Le succès s’est dès lors révélé rapide. Les galeries, puis très vite les plus grands musées du pays. Tout le monde a voulu présenter ces immenses visages frontaux, qui ont retrouvé la couleur après un passage au noir et blanc, comme le restait majoritairement la photo de l’époque. Ce chromatisme résultait d’une superposition des trois tons primaires (le jaune, le rouge et le bleu). Le résultat formait en général des points, ou plutôt des petit carrés, que Close plaçait dans des grilles à la manière des pixels. On comprend que l’homme se soit senti par la suite attiré vers des médias comme les tapisseries ou les mosaïques. Il devait créer sous forme de tesselles plusieurs de ces dernières pour le métro de New York. Close a ainsi portraituré des inconnus, désignés par leur seul prénom (Linda, Robert, Georgia…) comme des célébrités. Bill Clinton s’est glissé entre Cindy Sherman ou le peintre Alex Katz. L’artiste lui-même ne s’est pas oublié. Il existe de nombreux autoportraits de Close aux différents âges de sa vie.

L'artiste au travail. Début des années 1980. Photo BBC.

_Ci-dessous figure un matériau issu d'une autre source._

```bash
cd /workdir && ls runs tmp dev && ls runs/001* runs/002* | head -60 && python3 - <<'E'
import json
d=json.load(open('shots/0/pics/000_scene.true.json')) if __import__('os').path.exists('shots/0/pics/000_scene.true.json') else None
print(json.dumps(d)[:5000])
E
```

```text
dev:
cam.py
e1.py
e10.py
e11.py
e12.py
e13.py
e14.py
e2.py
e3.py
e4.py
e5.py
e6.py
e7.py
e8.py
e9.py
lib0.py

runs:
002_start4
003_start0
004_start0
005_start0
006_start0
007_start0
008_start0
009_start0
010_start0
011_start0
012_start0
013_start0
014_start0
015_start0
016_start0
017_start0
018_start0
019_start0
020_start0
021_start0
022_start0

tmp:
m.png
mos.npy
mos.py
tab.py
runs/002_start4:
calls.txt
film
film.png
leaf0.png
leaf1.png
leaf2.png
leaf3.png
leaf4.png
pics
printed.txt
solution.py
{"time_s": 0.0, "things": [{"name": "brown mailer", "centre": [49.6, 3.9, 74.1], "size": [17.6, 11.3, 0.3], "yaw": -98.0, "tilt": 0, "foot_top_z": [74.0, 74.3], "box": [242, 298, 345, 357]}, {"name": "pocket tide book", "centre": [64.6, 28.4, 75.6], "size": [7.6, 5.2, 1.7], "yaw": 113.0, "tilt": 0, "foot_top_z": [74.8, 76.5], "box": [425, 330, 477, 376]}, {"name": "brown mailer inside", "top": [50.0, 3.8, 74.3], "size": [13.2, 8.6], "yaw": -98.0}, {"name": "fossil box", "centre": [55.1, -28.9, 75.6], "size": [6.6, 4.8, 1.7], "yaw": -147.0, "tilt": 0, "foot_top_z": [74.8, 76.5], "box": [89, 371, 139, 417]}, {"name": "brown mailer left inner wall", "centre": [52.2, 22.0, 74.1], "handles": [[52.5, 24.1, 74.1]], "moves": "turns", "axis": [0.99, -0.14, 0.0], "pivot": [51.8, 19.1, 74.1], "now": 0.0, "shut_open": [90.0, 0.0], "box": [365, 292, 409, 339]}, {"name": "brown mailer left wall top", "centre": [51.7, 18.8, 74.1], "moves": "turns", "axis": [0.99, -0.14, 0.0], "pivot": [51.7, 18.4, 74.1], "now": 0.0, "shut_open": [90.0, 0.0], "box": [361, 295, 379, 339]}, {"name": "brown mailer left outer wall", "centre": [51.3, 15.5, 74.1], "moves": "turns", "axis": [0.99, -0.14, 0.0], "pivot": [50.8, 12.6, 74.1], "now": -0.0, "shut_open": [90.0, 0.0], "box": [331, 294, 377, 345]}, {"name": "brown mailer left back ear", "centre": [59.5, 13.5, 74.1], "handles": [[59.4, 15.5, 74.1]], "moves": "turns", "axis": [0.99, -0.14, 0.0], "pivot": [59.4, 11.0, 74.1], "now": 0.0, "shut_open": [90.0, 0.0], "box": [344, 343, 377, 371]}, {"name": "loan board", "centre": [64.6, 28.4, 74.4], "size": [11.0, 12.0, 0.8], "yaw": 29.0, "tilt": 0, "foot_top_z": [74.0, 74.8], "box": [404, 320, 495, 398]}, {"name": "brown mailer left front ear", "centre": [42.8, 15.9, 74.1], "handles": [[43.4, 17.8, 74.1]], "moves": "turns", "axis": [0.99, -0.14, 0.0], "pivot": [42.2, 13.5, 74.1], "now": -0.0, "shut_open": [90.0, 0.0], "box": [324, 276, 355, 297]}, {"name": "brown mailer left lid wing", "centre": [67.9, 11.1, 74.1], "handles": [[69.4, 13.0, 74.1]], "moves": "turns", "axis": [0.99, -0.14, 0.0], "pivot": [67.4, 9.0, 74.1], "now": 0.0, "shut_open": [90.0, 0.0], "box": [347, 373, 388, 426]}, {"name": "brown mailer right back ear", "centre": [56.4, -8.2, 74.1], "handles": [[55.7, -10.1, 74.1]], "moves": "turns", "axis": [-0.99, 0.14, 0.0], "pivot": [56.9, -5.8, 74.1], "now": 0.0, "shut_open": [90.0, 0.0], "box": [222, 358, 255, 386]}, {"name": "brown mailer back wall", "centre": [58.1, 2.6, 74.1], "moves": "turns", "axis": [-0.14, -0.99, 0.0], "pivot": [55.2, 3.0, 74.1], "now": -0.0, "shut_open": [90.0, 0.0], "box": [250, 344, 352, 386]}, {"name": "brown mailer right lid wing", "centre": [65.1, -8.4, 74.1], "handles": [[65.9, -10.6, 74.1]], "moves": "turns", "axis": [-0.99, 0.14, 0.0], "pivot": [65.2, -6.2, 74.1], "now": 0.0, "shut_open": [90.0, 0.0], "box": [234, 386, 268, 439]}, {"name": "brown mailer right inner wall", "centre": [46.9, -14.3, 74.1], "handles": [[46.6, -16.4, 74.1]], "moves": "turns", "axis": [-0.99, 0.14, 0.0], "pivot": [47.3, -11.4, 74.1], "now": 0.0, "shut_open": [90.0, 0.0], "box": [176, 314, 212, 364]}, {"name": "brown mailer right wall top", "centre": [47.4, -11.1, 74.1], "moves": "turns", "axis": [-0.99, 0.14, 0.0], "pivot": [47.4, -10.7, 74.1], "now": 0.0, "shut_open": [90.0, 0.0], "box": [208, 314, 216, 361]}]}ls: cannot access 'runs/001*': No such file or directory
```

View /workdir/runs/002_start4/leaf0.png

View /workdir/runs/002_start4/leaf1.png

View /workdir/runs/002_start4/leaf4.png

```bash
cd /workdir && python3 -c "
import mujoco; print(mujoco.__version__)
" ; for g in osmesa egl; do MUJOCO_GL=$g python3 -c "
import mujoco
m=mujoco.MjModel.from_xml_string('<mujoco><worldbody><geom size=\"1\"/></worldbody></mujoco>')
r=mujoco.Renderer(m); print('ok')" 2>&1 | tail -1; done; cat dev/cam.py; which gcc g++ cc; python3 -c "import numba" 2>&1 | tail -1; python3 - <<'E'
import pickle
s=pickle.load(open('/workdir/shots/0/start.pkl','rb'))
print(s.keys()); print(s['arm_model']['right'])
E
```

En 1988, à 48 ans seulement, Chuck subit malheureusement une attaque cérébrale. Elle le laisse paralysé des deux jambes. On ne le verra dès lors plus que sur une chaise à roulettes. Il continue cependant de travailler à un rythme soutenu. Le succès se révèle durable, alors que la nouveauté est passée. Aux expositions succèdent ainsi les rétrospectives, toujours organisées dans des institutions bien connues aux Etats-Unis. Tout semble bien aller. Or voilà qu’en 2017, une femme l’accuse de lui avoir demandé, lors d’une visite d’atelier, de se déshabiller et lui avoir fait des commentaires explicites. Dans les années 1980 encore, nul ne se serait ému. On restait ici dans l’anodin. Ni viol, ni violence. Mais vous savez comment il en va aujourd’hui, où une autre plaignante vient d’accuser Bob Dylan d’avoir eu envers elle une conduite inappropriée… en 1967. L’Amérique est la terre de tous les délires, hélas contagieux jusqu’en Europe. Courageuse mais pas téméraire, la National Gallery de Washington a donc annulé l’exposition Close prévue en 2018.

Le creux de la vague

Je ne sais où était l’affaire ces derniers jours, mais on ne peut tout de même pas empêcher l'homme d’avoir marqué, avec son art clinique et froid, la scène américaine des années post-pop. Et cela même si l’hyperréalisme, qui va des architectures de Richard Estes aux carrosseries automobiles de Don Eddy en passant par les personnages moulés par Duane Hanson, a aujourd’hui du plomb dans l’aile… L'éclipse. Il reviendra sans doute un jour sur le devant de la scène. Tout est affaire de modes, de démodes et de remodes.

Autoportrait, 1968. Photo Succession Chuck Close, Pace Gallery.